There can be no doubt that Milosevic found many bedfellows among radical Arab states and movement, which rallied to his defense during the NATO operations against him. Iraq and Libya both described the NATO action in Kosovo as an anti-Yugoslav aggression, while Syria and Lebanon registered no reaction to events there. Earlier, Libyan foreign minister ‘Umar al-Muntasir had announced, after a meeting with the Yugoslav ambassador to Libya, that Libyan leader Mu‘ammar al-Qadhdhafi supported “dialogue” between Belgrade and the Kosovars without foreign intervention.11 This amiable exchange came one month after the first pitched battle between Serb forces and the KLA, in the Kosovo town of Rahovec, on July 19, 1998. At Rahovec, up to 150 Albanians died; the Serbs buried their victims in two mass graves in the area of Prizren.

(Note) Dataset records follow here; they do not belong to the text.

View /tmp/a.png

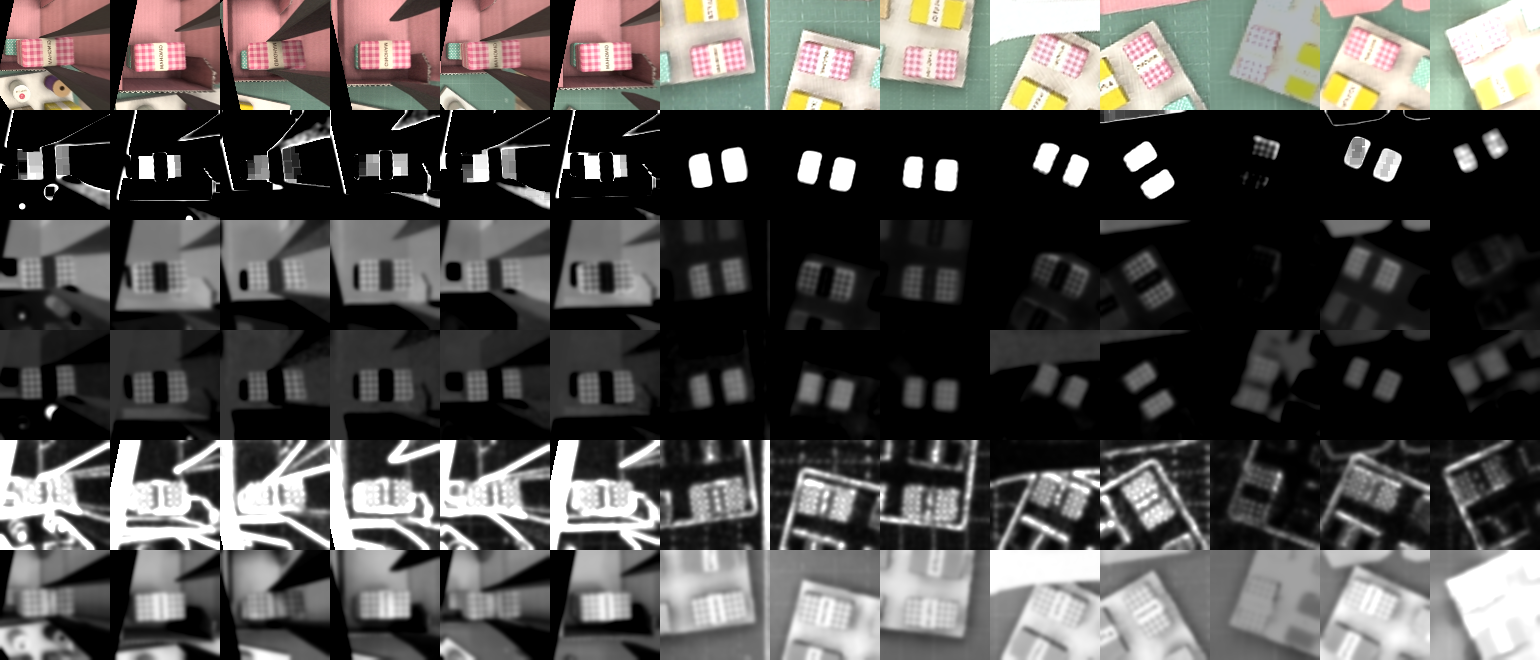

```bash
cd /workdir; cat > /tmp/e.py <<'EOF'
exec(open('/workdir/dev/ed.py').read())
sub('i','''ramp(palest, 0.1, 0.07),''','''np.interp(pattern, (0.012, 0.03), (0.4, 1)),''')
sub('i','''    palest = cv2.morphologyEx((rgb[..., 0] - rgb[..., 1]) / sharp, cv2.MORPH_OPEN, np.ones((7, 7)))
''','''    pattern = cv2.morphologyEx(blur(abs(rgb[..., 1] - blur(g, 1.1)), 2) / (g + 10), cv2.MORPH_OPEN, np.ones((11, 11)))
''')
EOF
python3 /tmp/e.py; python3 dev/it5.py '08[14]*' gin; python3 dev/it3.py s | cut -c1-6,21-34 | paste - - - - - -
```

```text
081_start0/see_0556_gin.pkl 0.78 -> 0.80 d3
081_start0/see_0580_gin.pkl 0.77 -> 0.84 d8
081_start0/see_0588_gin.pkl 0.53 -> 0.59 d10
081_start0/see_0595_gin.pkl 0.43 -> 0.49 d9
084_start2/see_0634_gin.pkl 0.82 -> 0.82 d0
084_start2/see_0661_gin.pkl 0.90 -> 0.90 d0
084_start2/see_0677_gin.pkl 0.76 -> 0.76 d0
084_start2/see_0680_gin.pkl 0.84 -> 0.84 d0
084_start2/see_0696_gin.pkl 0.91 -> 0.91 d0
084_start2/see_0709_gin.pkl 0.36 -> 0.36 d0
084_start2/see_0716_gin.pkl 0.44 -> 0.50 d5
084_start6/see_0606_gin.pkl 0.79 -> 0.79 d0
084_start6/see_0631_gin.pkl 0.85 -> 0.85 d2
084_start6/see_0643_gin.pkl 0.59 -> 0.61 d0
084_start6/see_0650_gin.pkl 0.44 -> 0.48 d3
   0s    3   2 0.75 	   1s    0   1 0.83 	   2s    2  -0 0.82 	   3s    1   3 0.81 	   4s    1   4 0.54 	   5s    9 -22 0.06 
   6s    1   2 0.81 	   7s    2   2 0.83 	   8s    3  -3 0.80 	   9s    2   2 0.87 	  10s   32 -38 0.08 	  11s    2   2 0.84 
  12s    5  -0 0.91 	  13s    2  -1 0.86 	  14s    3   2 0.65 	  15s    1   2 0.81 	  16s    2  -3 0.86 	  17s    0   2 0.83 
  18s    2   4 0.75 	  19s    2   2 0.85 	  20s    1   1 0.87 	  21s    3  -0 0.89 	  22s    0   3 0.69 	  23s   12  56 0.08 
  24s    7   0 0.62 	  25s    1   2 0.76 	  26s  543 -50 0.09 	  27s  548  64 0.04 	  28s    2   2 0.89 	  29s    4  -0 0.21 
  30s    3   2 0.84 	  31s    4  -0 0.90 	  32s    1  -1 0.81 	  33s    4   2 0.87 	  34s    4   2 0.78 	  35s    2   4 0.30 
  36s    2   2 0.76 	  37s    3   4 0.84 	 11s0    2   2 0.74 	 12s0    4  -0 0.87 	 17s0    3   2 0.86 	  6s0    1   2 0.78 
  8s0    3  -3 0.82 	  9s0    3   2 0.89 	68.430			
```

The incident was among the most traumatic of the Kosovo conflict, but came during a season of horrors. In August and September 1998—while the Libyans and Serbs were chatting familiarly—Serb mass executions were recorded in Ranca (eleven people killed, eight of them children), Galica near Vushtrri (fourteen dead, mainly young men), and Golluboc (eight child victims), while in Abria e Epërme, a whole family of twenty-two persons was wiped out. By the end of 1998, half a million Albanians had fled their homes. Yet on May 3, 1999, with the NATO bombing of Serbia underway for weeks, Qadhdhafi called for a halt to all military operations in Kosovo, the withdrawal of Serbian and NATO troops, a peace agreement drawn up with Yugoslav participation, and continued Yugoslav sovereignty over Kosovo.12

Libyan involvement with the Milosevic regime and its defense was not merely rhetorical. Throughout the period of NATO bombing in Serbia, and as far as may be determined, up to the present, Libya has maintained firm trade and economic relations with Serbia. Serbian management cadres have participated in running Libyan industry, and Serb officers assisted in training Qadhdhafi’s personal guards.

Many Palestinians also nurtured a similar sympathy for Milosevic. What may be considered the most surrealistic gesture during the entire decade of recent Balkan wars occurred six months after NATO’s bombing of Serbia: on December 1, 1999, the Palestinian Authority (PA) invited Milosevic to Bethlehem to celebrate the Orthodox Christmas. News of this invitation, although more or less ignored in the West, was reported with banner headlines in the Balkans. An Israeli foreign ministry spokesman said that if Milosevic accepted the invitation he would be arrested on arrival, since Israel, as a U.N. member, is obliged to fulfill arrest orders issued by The Hague tribunal, which had indicted him. The PA, not being a U.N. member, was under no such obligation.13 And the PA was not the only Palestinian element to vacillate over Kosovo. Earlier in 1999, the Palestinian Islamic extremist Hamas movement issued a statement, denouncing U.S. intervention to settle the Kosovo crisis as “hiding under the slogans of human rights to impose its power in the Balkans.”14 Hamas thus echoed the allegations of Milosevic’s own media, as well as the Russians and various leftists worldwide.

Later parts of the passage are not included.